Denn seit dem Umzug von Parlament und Regierung von Bonn nach Berlin vor 16 Jahren ist das noch recht junge Erzbistum - die Gründung erfolgte erst 1930 - von herausgehobener Bedeutung. Die Zahl kirchlicher Einrichtungen und Vertretungen wächst, nach wie vor. Und der Berliner Erzbischof ist eben auch derjenige, der bei vielen Gelegenheiten auf der politischen Bühne der deutschen Hauptstadt der Kirche ein Gesicht gibt.

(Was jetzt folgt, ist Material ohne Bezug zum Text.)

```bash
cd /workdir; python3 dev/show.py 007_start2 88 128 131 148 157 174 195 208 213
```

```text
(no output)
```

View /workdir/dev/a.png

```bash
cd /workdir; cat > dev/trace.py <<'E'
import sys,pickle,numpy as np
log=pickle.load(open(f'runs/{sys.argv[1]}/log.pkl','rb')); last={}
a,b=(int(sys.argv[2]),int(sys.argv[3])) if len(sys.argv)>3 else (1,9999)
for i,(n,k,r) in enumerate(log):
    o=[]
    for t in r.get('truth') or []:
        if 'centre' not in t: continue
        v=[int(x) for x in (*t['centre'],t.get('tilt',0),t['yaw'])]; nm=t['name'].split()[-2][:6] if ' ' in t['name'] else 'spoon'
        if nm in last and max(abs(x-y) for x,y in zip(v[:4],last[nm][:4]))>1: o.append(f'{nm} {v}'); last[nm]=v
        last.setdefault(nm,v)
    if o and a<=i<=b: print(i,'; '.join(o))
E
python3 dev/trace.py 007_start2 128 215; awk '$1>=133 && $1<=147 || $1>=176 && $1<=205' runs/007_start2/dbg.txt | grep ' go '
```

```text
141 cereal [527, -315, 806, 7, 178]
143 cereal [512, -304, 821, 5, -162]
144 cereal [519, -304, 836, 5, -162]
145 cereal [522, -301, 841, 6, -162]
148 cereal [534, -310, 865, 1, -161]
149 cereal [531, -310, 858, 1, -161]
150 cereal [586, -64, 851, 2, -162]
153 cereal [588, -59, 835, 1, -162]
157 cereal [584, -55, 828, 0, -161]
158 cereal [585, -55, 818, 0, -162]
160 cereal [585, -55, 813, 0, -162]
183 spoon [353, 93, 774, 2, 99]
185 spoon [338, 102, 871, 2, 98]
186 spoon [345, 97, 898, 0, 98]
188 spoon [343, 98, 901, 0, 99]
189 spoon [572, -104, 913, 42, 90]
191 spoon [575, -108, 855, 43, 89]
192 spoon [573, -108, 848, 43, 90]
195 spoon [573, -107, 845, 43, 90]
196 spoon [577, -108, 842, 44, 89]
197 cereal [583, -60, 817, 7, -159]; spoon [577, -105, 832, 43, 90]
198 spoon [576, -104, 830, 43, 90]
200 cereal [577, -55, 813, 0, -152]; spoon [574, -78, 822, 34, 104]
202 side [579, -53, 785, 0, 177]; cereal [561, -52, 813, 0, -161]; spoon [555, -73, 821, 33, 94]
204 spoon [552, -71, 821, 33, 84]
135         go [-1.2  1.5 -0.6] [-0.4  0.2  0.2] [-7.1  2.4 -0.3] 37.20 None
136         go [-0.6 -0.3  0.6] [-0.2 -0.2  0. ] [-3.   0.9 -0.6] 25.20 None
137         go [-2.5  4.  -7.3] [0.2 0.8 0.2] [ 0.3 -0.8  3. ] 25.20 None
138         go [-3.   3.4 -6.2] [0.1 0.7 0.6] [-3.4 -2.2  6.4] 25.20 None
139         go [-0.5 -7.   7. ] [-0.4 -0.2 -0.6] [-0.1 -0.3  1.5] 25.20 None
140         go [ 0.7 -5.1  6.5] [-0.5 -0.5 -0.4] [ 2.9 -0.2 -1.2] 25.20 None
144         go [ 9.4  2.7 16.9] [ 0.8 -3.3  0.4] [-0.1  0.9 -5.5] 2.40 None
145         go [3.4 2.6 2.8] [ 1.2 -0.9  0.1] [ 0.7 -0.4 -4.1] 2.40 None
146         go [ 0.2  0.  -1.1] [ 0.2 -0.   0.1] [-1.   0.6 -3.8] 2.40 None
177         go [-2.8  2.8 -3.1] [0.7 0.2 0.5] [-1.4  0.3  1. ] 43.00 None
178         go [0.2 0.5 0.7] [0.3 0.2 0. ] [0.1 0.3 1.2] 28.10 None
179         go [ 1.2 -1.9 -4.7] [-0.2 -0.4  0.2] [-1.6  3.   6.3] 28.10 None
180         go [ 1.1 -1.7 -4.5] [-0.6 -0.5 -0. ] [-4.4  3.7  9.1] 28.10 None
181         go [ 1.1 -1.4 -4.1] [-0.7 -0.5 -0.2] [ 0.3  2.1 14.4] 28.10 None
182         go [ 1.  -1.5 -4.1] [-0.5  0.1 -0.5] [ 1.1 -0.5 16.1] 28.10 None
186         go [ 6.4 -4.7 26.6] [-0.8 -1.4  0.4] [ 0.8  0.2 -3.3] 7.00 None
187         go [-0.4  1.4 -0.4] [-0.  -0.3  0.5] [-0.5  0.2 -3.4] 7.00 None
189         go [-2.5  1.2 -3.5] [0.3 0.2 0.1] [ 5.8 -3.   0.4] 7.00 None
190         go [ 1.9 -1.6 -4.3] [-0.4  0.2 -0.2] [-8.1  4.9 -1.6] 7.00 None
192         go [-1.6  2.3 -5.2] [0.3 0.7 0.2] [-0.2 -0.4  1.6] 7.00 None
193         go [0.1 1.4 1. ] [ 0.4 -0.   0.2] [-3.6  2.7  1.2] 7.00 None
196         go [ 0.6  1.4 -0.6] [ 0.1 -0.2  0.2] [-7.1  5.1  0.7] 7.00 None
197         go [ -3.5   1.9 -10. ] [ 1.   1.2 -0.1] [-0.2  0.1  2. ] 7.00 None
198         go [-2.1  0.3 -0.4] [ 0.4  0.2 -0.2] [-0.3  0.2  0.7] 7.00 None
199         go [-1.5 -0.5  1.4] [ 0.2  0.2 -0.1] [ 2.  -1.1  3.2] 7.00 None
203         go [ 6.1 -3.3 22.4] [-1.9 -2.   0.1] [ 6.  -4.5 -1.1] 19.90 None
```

So dürfte Koch mittelfristig auch Kandidat sein für das Kardinalsamt. Seinen Vorgänger, den gleichsam aus dem Erzbistum Köln stammenden Rainer Maria Woelki, berief Papst Franziskus während dessen drei Jahren in Berlin in sein engstes Beratergremium. Die letzten fünf Berliner Bischöfe vor Koch, von Döpfner bis Woelki, waren oder wurden allesamt Kardinäle.

Koch wird bereits im Oktober an der mit Spannung erwarteten Familiensynode im Vatikan teilnehmen, zu der ihn die deutschen Bischöfe entsandt haben, schließlich leitet er die Kommission für Ehe und Familie der Bischofskonferenz. "Gottes Geist führt die Kirche, davon bin ich überzeugt", sagte er vor zwei Jahren bei seinem Amtsantritt in Dresden. "Wir wissen nicht, wohin er uns führt. Aber er führt uns." Im kircheninternen Ringen um das "wohin", das in den kommenden Monaten ansteht, wird Kochs Stimme als Erzbischof von Berlin wichtiger werden.